BAB I
PENDAHULUAN
A. Latar Belakang
Pembedahan merupakan suatu tindakan pengobatan yang
menggunakan cara invasif dengan membuka dan menampilkan bagian tubuh
yang akan ditangani. Pembukaan bagian tubuh ini umumnya dilakukan dengan
membuat sayatan setelah bagian yang akan ditangani ditampilkan, dilakukan
tindakan perbaikan yang diakhiri dengan penutupan dan penjahitan luka
(Sjamsuhidayat & Win, 2005). Secara garis besar pembedahan dibedakan
menjadi dua yaitu bedah minor dan bedah mayor (Mansjoer, 2000).

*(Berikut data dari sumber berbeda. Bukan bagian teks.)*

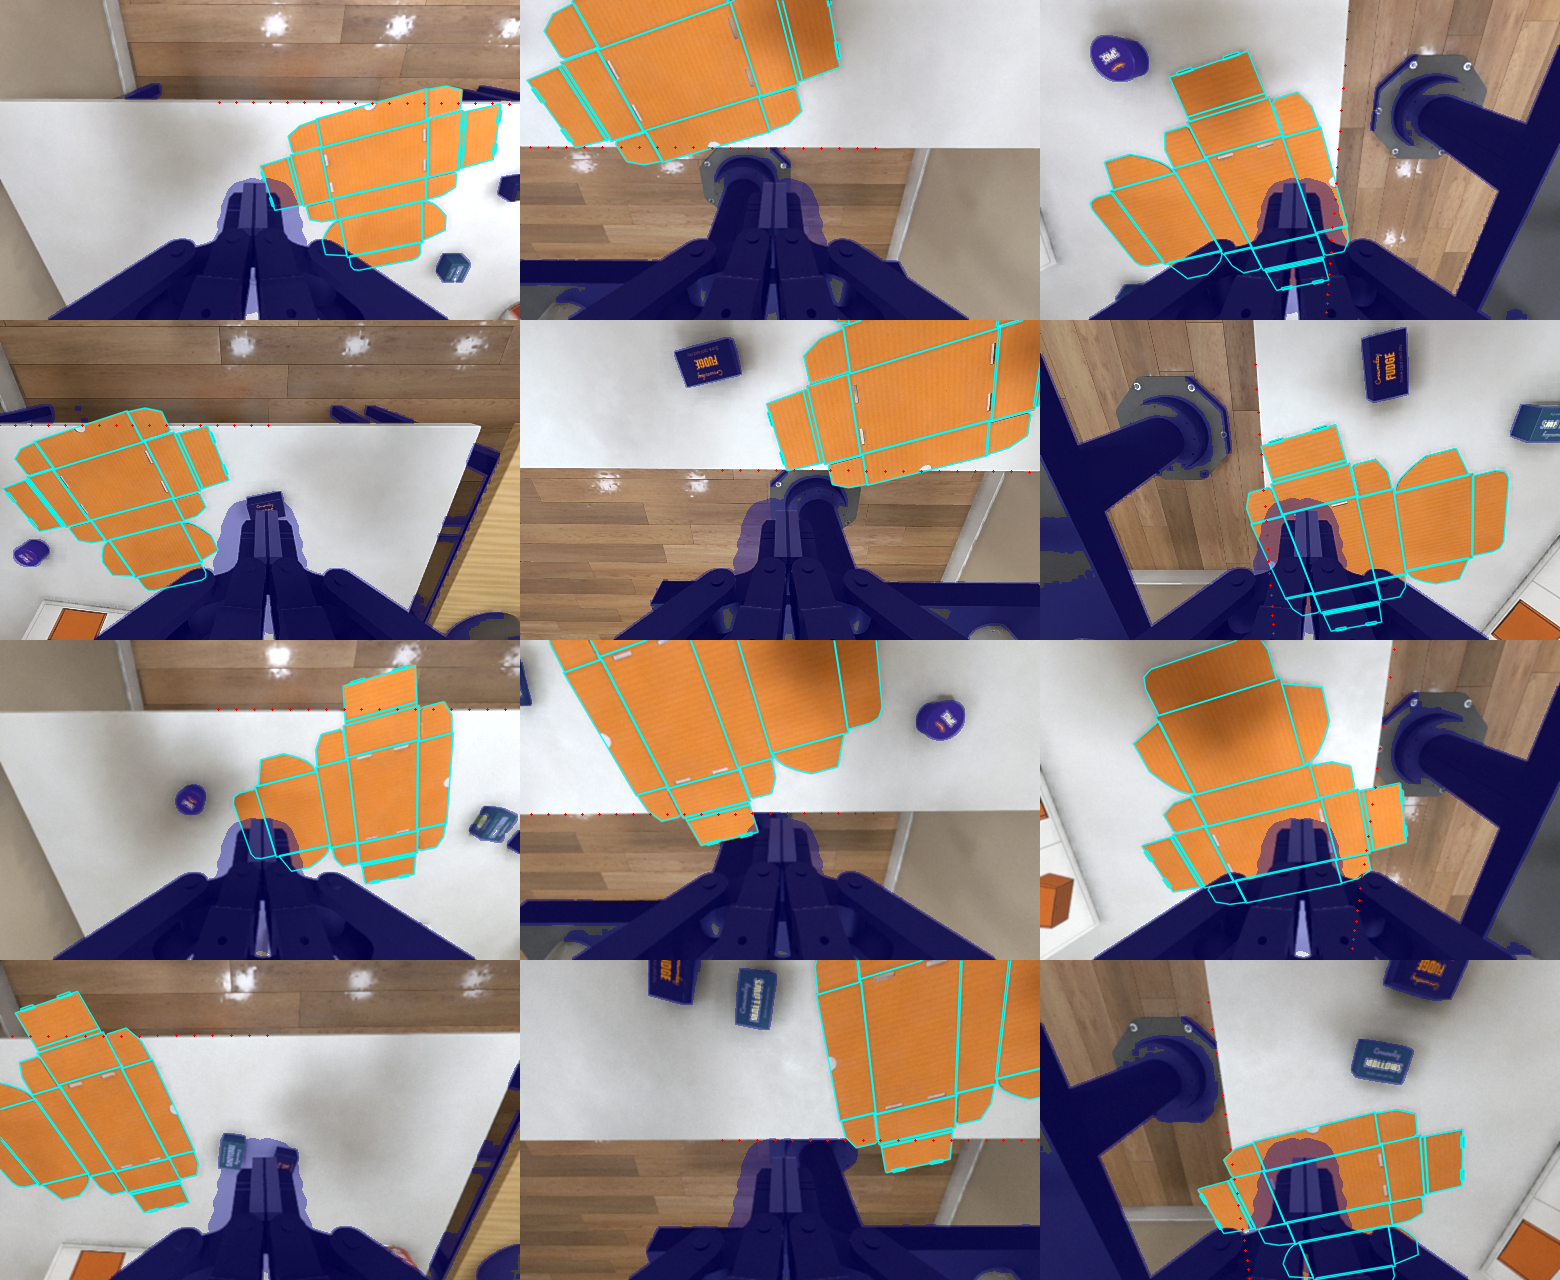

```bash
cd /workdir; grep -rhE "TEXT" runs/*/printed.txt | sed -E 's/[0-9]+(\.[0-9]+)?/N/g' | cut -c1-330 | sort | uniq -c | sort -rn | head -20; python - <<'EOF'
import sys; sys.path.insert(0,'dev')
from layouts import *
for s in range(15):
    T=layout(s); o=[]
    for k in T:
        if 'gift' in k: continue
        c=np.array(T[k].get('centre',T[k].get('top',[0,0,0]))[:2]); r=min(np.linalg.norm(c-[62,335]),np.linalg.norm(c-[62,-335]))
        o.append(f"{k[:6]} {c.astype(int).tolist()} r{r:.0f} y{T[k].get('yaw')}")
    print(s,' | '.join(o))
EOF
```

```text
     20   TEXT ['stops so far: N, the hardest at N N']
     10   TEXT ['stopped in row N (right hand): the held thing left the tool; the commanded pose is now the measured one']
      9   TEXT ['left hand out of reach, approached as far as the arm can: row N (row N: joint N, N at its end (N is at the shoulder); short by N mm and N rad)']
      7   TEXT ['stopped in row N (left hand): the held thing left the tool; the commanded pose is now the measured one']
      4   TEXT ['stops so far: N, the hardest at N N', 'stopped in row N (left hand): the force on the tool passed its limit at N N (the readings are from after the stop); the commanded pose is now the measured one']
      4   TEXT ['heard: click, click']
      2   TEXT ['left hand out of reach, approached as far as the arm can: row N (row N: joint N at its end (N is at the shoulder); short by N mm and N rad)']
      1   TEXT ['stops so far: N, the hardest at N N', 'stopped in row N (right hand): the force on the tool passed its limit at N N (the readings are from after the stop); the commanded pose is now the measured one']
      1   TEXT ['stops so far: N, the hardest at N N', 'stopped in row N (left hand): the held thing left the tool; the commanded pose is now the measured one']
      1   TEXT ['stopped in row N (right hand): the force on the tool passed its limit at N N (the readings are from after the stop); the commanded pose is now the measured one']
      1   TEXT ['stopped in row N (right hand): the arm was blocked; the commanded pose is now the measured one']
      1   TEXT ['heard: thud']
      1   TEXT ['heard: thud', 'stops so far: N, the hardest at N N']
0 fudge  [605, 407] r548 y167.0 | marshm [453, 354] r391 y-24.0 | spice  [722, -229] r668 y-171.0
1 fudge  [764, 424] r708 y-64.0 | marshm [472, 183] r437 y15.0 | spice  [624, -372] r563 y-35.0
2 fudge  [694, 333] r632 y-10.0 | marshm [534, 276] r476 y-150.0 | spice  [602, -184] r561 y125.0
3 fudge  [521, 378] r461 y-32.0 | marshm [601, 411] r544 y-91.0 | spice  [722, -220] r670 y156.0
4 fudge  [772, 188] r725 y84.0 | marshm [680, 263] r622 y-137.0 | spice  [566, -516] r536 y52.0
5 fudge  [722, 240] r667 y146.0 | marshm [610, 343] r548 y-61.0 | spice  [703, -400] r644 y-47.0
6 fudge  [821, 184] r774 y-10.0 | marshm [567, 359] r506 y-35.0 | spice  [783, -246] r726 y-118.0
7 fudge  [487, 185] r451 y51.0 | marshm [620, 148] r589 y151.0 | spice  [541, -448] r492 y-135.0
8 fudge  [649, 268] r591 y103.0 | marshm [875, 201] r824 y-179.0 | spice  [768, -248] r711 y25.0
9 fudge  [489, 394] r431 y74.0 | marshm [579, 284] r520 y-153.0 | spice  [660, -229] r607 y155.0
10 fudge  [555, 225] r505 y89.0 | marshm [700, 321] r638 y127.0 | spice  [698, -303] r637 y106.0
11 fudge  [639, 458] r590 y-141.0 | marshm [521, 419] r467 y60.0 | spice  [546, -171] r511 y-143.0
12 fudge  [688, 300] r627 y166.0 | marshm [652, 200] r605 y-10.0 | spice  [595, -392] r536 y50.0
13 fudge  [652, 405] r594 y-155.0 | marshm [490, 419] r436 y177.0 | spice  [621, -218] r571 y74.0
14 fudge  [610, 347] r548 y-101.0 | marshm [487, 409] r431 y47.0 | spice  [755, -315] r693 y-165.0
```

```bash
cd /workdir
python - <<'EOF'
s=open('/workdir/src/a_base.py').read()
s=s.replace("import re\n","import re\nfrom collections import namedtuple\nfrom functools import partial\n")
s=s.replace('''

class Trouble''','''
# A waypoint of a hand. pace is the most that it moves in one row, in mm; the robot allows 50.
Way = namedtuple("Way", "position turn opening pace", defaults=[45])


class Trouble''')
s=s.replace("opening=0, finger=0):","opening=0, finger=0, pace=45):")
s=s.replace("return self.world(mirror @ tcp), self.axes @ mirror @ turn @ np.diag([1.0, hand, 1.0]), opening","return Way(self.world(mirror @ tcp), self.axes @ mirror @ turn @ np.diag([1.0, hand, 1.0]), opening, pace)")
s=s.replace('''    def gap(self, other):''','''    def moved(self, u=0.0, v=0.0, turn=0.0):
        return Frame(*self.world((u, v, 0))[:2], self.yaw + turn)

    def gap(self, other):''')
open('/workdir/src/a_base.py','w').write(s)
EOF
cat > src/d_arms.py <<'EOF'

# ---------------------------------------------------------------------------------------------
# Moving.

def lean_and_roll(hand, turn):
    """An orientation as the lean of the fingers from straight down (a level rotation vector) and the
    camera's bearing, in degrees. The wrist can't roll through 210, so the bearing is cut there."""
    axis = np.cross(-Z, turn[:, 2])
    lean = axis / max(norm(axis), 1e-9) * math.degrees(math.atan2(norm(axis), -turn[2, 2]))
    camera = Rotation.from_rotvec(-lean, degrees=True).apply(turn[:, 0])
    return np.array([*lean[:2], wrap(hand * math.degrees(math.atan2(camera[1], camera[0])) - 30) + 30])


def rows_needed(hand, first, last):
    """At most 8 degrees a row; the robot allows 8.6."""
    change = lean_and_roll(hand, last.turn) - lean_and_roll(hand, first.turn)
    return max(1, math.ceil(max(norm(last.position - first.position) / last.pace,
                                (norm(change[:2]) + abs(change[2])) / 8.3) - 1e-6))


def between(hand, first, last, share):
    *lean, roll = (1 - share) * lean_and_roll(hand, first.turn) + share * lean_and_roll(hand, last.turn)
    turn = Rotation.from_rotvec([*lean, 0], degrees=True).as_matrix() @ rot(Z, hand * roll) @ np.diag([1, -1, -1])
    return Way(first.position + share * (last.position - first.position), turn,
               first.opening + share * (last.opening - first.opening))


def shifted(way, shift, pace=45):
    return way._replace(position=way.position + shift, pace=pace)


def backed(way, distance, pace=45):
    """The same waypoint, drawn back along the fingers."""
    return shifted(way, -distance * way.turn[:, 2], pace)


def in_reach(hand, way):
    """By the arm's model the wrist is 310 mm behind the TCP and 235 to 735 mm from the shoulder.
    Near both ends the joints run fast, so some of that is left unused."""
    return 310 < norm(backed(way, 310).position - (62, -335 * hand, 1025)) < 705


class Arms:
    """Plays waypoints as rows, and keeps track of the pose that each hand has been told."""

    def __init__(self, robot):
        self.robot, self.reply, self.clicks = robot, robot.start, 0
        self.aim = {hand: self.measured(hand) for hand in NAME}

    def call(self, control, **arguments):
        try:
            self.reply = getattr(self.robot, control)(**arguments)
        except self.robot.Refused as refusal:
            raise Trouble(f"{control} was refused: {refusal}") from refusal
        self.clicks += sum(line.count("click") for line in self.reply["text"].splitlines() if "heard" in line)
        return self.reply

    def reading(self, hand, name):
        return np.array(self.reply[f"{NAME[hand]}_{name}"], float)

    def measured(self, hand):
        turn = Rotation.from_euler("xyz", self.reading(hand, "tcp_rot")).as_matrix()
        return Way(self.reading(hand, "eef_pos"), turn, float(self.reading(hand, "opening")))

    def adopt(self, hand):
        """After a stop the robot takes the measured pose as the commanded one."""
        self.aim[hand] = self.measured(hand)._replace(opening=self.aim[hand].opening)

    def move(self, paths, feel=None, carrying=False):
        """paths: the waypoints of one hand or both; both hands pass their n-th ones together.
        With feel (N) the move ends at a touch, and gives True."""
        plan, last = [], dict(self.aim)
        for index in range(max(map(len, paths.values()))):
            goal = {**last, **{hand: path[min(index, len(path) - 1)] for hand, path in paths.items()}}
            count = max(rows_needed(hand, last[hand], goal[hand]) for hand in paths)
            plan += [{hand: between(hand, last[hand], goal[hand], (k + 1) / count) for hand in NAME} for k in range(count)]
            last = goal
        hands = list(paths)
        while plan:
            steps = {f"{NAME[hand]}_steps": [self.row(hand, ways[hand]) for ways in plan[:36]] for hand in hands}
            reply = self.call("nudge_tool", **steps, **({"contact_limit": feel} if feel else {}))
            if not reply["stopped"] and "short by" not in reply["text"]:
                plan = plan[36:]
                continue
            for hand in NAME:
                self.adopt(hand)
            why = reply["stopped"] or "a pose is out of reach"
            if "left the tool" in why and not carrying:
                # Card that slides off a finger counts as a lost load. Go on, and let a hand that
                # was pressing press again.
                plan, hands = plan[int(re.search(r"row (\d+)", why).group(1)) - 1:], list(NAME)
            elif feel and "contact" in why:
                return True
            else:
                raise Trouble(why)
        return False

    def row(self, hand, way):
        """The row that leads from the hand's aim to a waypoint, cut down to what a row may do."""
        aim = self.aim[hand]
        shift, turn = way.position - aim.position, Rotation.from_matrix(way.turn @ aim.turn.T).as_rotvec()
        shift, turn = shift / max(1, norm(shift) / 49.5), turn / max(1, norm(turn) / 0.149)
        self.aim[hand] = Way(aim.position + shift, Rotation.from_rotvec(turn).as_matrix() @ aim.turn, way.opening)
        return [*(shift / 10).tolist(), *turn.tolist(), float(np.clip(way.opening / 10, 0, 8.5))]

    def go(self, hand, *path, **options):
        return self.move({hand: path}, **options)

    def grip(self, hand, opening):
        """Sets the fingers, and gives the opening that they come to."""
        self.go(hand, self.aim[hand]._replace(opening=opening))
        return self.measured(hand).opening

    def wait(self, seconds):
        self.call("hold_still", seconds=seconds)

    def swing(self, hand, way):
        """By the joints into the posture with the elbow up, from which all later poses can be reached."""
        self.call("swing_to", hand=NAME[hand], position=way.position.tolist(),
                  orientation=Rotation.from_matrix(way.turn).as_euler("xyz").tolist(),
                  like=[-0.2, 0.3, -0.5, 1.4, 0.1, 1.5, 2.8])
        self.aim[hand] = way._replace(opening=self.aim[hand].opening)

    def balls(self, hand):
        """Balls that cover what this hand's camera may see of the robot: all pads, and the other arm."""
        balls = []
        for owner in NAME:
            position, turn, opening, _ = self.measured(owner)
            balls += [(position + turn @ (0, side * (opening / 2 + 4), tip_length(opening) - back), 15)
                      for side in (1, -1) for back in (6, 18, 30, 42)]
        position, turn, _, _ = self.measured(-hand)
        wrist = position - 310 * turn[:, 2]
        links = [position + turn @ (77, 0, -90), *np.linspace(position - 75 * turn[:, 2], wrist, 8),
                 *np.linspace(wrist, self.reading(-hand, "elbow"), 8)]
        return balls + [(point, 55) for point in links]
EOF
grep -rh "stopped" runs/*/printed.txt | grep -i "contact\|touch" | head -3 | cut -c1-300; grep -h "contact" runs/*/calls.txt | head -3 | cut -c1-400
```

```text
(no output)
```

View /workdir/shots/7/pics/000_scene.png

Bedah mayor adalah tindakan bedah besar yang menggunakan anastesi umum/general
anastesi (Mansjoer, 2000), yang merupakan salah satu bentuk dari pembedahan
yang sering dilakukan (Sjamsuhidayat & Win, 2005).
Setiap pembedahan
termasuk bedah mayor selalu berhubungan dengan adanya insisi (sayatan)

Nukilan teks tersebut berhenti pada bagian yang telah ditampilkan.